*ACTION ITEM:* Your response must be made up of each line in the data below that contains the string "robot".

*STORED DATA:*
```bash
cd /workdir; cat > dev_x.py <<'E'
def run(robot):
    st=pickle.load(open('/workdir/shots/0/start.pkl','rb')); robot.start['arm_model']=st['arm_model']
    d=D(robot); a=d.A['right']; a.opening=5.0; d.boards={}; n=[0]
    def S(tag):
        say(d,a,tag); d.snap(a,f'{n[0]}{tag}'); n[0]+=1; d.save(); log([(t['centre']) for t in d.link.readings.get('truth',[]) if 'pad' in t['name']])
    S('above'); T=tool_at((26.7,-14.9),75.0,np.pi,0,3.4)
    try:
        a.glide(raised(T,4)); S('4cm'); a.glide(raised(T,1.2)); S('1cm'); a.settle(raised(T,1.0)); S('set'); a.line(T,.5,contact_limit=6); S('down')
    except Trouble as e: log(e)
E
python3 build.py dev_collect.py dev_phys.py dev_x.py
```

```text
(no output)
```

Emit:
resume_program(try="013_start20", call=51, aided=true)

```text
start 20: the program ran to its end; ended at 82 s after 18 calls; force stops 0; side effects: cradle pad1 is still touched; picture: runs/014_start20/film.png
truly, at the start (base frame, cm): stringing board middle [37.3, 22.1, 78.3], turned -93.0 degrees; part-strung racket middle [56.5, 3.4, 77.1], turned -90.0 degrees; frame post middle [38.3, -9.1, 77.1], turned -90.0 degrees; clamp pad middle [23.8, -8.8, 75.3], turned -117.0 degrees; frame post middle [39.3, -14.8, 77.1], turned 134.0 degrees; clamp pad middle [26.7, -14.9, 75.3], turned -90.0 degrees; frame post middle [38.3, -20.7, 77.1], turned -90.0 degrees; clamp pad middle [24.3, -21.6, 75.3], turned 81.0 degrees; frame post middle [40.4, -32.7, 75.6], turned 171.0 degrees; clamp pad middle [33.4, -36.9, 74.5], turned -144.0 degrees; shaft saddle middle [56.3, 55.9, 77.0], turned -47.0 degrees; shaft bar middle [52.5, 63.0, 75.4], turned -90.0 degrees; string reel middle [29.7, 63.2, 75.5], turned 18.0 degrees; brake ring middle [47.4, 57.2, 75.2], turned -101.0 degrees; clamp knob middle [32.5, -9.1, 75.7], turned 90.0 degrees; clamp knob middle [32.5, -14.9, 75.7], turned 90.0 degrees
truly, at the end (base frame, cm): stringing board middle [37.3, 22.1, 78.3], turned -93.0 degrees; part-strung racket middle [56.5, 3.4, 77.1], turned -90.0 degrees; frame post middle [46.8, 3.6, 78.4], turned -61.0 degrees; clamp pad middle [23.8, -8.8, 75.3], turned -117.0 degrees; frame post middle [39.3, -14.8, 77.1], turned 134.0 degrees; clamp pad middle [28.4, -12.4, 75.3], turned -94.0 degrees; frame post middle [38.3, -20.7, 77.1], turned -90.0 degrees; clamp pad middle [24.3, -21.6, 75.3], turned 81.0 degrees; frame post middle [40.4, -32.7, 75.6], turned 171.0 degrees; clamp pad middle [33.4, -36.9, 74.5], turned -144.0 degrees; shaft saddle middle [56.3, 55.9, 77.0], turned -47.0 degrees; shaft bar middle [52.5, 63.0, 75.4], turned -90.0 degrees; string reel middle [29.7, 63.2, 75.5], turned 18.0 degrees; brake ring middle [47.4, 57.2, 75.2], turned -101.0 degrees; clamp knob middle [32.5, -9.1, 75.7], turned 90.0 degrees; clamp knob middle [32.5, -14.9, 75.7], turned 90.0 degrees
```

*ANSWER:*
def run(robot):
    st=pickle.load(open('/workdir/shots/0/start.pkl','rb')); robot.start['arm_model']=st['arm_model']
    d=D(robot); a=d.A['right']; a.opening=5.0; d.boards={}; n=[0]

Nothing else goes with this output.